The weather has been truly amazing. With the exception of one day in London, it´s been sunny and warm. When I packed I was prepared for blasts of cold weather from Siberia but nothing so far and Krakow is supposed to be enjoying the same weather as well.

I haven´t been able to post any photos yet. I might have to have them burnt to cd and then post them from that. I´ll probably wait until I get to Krakow. Hopefully it will be cheaper.

´Til next time,

Lyle

06 October 2005

I love easyJet!

Got up at 3am this morning to catch a 330 train to Gatwick to catch a 6am flight to Berlin. Not fun although the flight was quite nice. It was an Airbus 319 and filled to the brim with seats. I can´t imagine flying overseas on such a plane but for a $30 fare it was well worth it.

Had a great day at Kew Gardens yesterday. http://www.rbgkew.org.uk/ The weather was perect and I walked so much I got a blister. I have a couple of ideas for your gardens Chris and Chris and Lew. I haven´t been able to upload photos yet but hope to soon.

Today I wandered around downtown Berlin,saw the Brandenburg Gate in all its restored glory. Tons of people out and about as it was a glorious day. The leaves are only just beginning to turn.

I´m ready for a real night´s sleep. More later.

Lyle

04 October 2005

Je suis arrive`!

Well, after a bad address for the BART station and the plane having to turn around after it had left the gate, I made it to London. The weather here is beautiful, and I spent the afernoon walking through Hyde Park and Kensington Gardens. It's hard to believe such a tranquil place is surounded by 7 million people. The hostel is nice, near Victoria Station on a quiet street.

It'll be an early night and then up to go to Kew Gardens in the morning with a visit to the London Eye in the afternoon.

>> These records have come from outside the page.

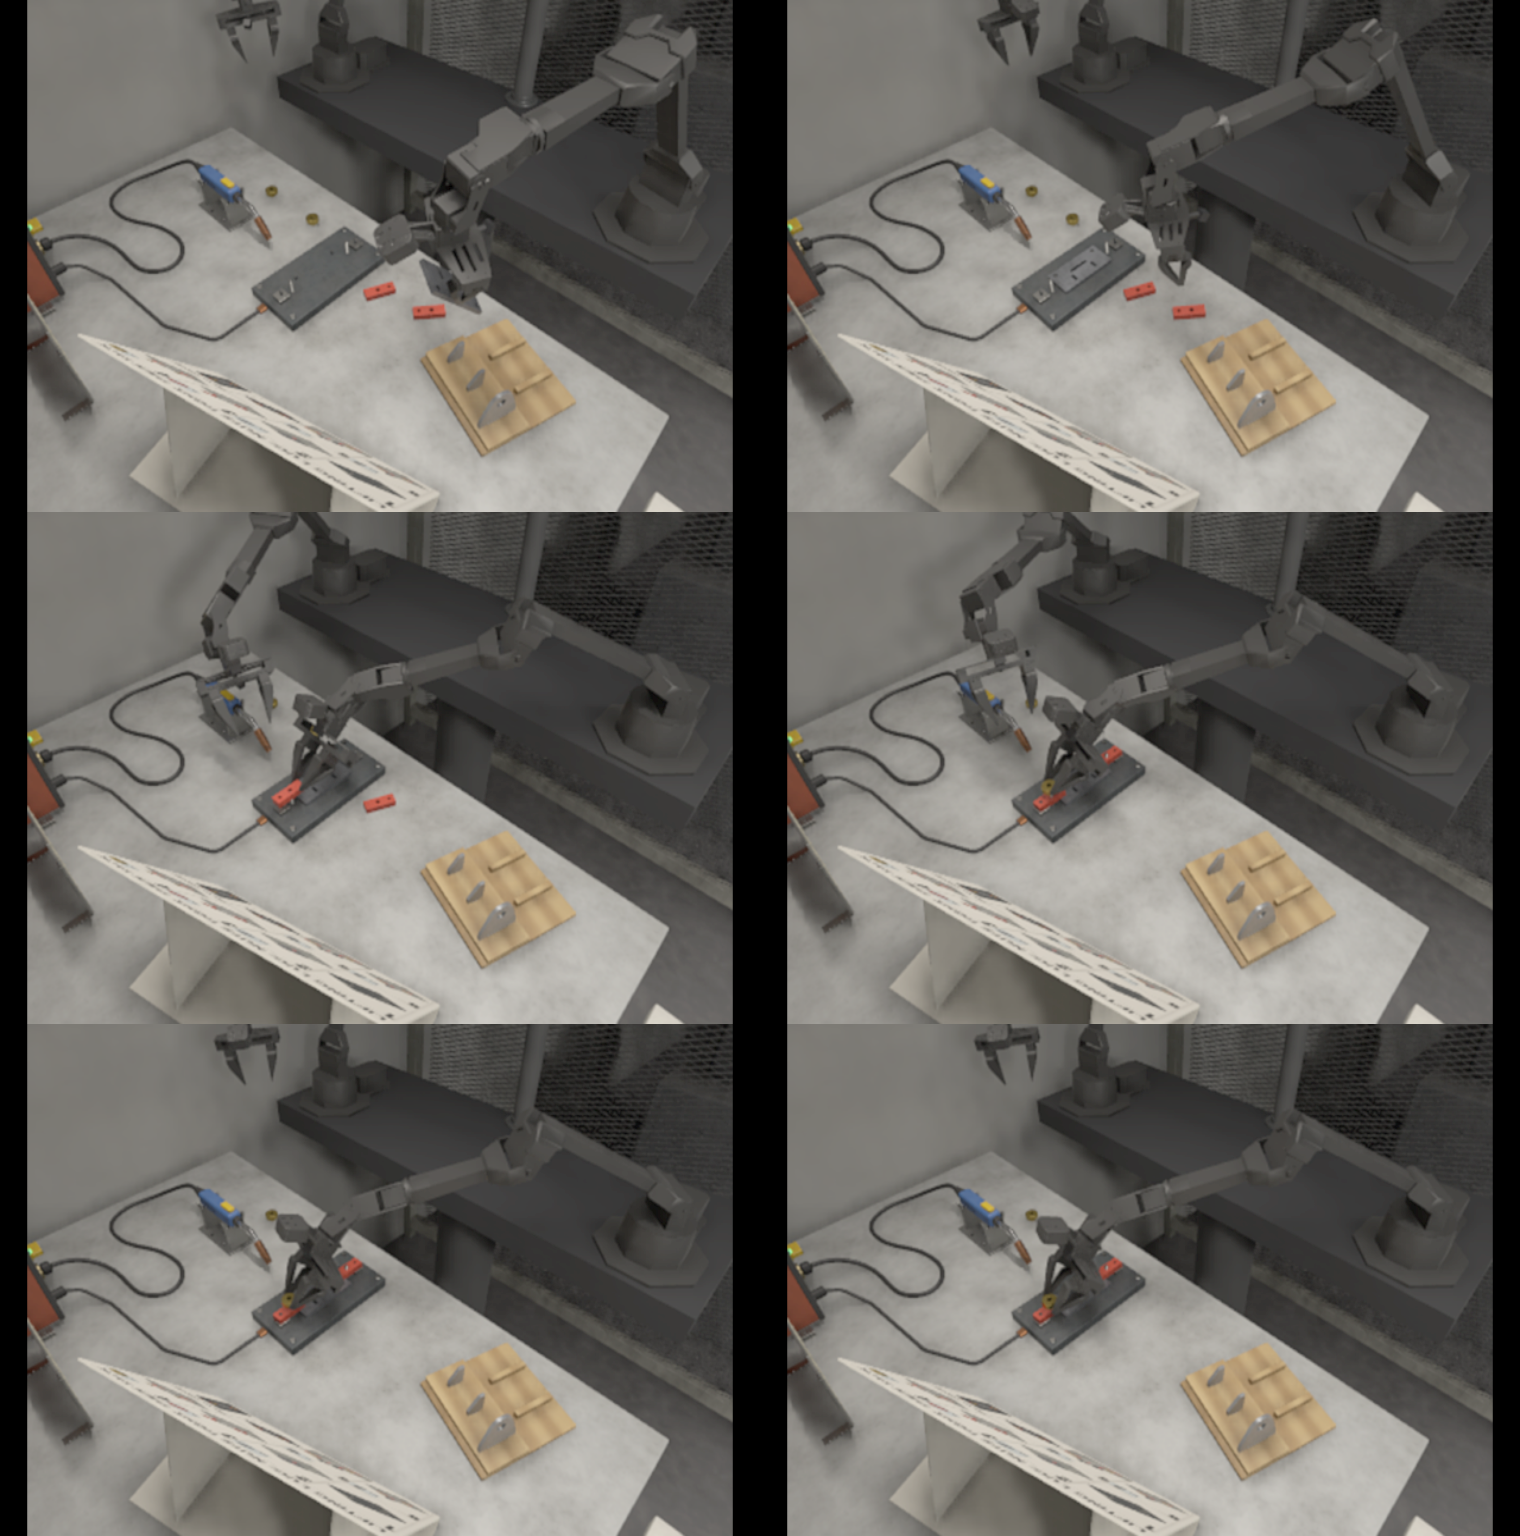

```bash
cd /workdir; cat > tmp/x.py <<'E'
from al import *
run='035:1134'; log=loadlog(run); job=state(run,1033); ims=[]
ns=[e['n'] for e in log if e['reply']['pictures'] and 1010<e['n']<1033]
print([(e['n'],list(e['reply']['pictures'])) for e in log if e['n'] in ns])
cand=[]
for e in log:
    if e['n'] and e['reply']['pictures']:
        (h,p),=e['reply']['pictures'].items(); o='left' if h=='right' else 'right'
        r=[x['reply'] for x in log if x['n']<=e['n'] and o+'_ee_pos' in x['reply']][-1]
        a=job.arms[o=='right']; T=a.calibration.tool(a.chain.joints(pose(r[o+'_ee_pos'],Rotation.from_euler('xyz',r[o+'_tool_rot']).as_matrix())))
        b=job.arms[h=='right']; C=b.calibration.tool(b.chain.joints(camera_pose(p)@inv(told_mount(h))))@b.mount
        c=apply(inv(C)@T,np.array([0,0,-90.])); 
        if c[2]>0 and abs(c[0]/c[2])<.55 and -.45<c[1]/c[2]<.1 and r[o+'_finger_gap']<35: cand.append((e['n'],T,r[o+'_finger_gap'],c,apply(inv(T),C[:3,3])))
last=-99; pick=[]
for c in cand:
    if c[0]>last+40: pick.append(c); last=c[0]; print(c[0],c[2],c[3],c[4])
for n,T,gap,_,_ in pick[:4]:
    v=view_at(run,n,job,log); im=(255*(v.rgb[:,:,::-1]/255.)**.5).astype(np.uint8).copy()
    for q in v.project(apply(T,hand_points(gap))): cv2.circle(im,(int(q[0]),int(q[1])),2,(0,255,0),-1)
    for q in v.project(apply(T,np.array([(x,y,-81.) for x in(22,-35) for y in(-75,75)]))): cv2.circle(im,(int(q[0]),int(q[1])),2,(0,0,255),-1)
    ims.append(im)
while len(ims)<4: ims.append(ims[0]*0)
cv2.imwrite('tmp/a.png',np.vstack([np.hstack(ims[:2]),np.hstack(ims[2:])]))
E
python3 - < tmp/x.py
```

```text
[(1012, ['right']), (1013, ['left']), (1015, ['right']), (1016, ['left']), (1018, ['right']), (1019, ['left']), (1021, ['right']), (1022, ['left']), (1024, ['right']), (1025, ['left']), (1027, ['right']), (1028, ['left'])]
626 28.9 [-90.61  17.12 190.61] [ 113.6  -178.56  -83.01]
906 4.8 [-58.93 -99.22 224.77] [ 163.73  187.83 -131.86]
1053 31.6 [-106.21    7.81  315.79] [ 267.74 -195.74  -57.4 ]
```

Not much but I'll have 4 days here at the end of my trip so will have plenty of time to sightsee.

It's so easy to travel, hop on a plane and a few hours later I'm in another world but one not nearly so strange as the London I visited in 1988. Then Londoners looked different than Americans and although they still sound different they don't seem nearly so foreign. The world is a lot smaller than it was then. One thing that still stands out is the history this place is drenched in. Everywhere I turn there is a plaque commemorating something. I walked by the Princess Diana Memorial Fountain today, not that impressive really, she deserved better.